John Gribbin, "In Search of Schrodinger's Cat" - great intro to quantum mechanics. The sequel is also very good.
Paul Davies, "God and the New Physics " and "The Mind of God" - more general, thought-provoking discussion of science and the world.
Stephen Hawking (Score:5, Funny)
I suspect people haven't yet forgiven him for creating the Daleks.
Which Daleks are U Talking about? (Score:2)
Clarification... (Score:5, Informative)
Merely mixing relativity and quantum theory has been done for years and years - the form of the strong nuclear force was found by Yukawa to be a solution of the Klein-Gordon equation - which was proposed in 1924. The relativity papers were published in 1905, 1908.
OK, so I haven't actually clarified anything at all, have I?
Re:Clarification... (Score:2, Interesting)
Re:Clarification... (Score:2, Informative)
Gravity is relativity. That is, general relativity is Einstein's theory of gravity.
Paul
Re:Clarification... (Score:4, Informative)
The juicy bit - and the bit that's worth a Nobel prize or few - is linking General Relativity (GR) with quantum physics. Once this is done, gravitation is unified with the other fundamental forces, physics is complete and I can go and find a proper job
Re:Clarification... (Score:4, Informative)
Merely mixing relativity and quantum theory has been done for years and years - the form of the strong nuclear force was found by Yukawa to be a solution of the Klein-Gordon equation - which was proposed in 1924.
True that, but even SR and QFT have serious fundemental problems.
TTBOMK the EPR paradox and the basic definitions of what
exactly constitutes a measurement and when/why/how does the
WF collapse simultaneously (remember "simultaneous" is a
non-existing term in SR) are still unresolved.
these are not "show-stopper" bugs in that people do exact,
experimentally tested calculations with known theories.
But they mean that although mixing QM and SR has been done for years,
A consistent unifying model is not available.
(unless this QLC stuff, which is new to me, does satisfyingly
address those issues.)
Re:Clarification... (Score:2, Insightful)

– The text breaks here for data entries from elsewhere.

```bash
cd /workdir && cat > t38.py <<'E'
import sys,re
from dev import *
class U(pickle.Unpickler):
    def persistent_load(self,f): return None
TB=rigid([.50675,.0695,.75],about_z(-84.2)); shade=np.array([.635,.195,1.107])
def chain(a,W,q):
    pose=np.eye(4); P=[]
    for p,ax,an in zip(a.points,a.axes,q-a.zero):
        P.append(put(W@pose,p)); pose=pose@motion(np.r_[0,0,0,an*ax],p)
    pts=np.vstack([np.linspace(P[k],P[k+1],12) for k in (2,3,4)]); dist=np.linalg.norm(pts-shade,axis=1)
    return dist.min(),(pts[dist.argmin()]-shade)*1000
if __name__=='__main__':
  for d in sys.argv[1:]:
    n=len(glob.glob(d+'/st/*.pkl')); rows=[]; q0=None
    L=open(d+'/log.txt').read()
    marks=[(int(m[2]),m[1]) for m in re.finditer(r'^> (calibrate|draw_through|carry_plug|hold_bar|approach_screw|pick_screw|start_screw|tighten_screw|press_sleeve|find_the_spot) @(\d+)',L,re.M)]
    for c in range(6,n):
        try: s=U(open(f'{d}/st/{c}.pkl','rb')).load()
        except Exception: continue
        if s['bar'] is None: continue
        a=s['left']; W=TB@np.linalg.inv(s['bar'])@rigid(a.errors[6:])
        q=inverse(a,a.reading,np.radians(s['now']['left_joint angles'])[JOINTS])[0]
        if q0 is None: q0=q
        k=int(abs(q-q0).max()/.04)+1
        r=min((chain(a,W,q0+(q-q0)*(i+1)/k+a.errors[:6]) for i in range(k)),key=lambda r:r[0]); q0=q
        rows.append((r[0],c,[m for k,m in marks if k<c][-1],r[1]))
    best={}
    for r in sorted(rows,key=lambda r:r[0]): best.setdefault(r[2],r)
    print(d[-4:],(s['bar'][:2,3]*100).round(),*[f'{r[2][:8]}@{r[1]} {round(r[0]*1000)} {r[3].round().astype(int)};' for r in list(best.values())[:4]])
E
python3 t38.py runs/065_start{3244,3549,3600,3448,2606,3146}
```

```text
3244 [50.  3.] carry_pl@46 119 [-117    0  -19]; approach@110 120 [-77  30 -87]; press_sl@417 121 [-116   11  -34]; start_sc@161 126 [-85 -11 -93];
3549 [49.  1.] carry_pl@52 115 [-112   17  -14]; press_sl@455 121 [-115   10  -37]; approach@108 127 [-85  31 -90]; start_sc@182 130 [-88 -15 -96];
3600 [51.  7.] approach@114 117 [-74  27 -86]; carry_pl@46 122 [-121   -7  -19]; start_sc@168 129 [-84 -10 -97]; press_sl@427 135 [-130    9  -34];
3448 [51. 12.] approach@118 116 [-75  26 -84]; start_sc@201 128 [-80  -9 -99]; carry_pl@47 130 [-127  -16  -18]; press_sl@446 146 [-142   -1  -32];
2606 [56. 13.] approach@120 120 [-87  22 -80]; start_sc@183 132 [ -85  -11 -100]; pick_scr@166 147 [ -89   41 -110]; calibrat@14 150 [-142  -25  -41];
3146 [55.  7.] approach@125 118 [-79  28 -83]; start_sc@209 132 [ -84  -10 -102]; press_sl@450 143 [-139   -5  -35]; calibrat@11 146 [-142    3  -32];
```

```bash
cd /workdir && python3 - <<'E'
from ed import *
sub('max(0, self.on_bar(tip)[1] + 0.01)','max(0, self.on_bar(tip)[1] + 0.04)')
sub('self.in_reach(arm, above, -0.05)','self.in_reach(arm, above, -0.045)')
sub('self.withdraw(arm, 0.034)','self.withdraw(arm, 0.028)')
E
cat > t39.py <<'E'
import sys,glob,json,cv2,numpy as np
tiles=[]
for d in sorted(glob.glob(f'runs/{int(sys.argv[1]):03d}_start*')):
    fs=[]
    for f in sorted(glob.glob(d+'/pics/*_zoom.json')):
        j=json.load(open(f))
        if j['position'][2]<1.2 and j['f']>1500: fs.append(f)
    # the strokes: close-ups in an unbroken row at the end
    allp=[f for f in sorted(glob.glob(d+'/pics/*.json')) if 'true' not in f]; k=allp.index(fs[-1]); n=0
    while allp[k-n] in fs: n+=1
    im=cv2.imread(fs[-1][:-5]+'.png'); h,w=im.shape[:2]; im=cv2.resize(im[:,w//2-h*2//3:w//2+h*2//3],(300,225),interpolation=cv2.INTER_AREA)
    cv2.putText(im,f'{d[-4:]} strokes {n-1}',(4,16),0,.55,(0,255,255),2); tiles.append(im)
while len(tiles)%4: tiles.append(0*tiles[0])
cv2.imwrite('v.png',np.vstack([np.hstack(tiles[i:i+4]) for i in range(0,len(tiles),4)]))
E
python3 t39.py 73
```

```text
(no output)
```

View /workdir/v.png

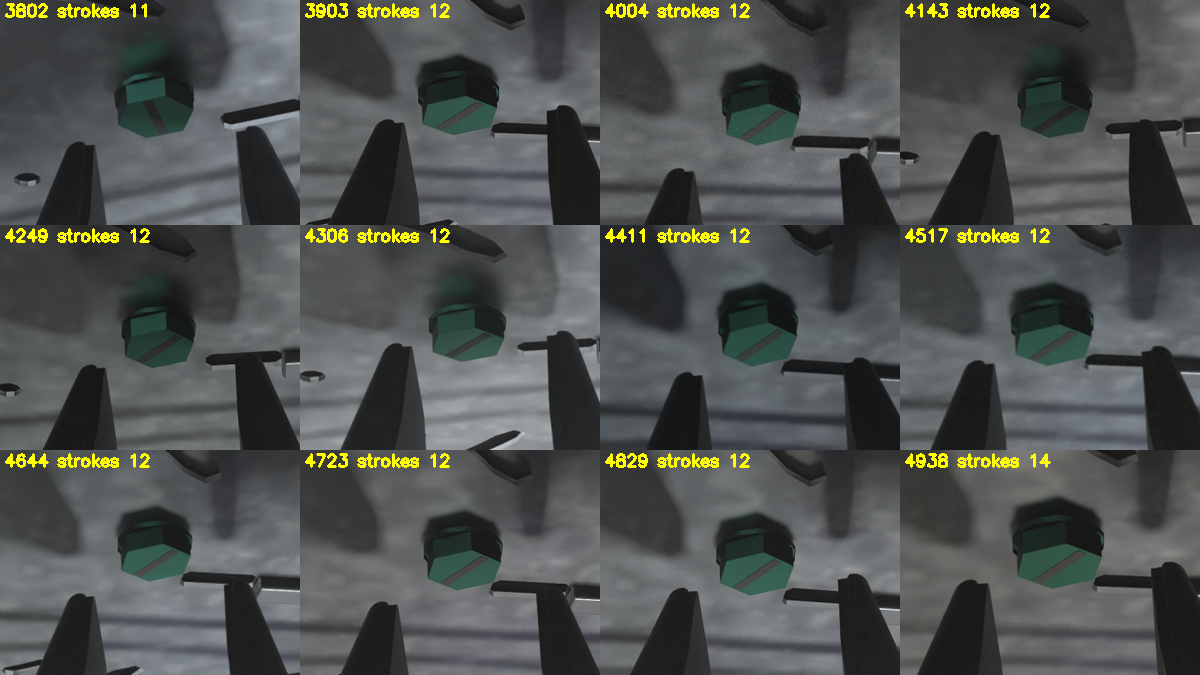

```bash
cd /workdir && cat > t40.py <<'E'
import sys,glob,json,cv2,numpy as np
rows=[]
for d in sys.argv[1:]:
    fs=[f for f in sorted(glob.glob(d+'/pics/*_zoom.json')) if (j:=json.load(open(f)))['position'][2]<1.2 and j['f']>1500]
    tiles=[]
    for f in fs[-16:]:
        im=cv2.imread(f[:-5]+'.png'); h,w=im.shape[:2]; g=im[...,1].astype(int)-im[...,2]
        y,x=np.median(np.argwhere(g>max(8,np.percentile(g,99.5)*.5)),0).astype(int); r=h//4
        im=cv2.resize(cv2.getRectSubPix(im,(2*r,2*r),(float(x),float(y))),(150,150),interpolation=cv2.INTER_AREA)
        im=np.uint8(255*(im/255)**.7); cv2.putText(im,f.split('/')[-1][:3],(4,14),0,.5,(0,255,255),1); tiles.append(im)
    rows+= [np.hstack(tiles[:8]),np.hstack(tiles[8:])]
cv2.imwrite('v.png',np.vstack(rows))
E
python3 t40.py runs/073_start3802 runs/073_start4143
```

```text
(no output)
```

Then again, the wavefunction isn't a physical observable, but its modulus is. However, as with experiments on entanglement or teleportation, even though spooky action happens at a distance, the measurements still have to be made in such a way that information travel is subluminal. So maybe the wavefunction does instantaneously collapse, but as it is impossible to gain any information directly from the wavefunction relativity is preserved.
Agreed, with some extensions and clarifications... (Score:5, Insightful)
Wavefunction 'collapse' has some interesting details to be worked out, and some deep matters of interpretation that could use clarification, but it also to date presents no conflicts between experimental results and theoretical predictions. Wavefunctions follow the time-dependent Schrodinger equation, always. It's just when the quantum mechanics extends substantially into macroscopic systems with very large numbers of degrees of freedom, the dynamics of the many-body correlated wavefunction becomes quite complex and our regular intuitions can't keep up very well.
One thing to keep in mind is that wavefunctions do not exist, according to a reasonable definition of exist. The only thing that exists is that which can be measured, that which is physically observable, that which is accessible to an experimental observation. A wavefunction is not physically observable. It is a mathematical tool used to make predictions about experimental results. The simultaneity of collapse of a wavefunction isn't like the simultaneous collapse of say an egg carton. All physical properties related to the process of collapse of an egg carton can be measured by experiment as a function of distance across the carton: density, shear forces, stresses, shape, etc. Not so for a wavefunction.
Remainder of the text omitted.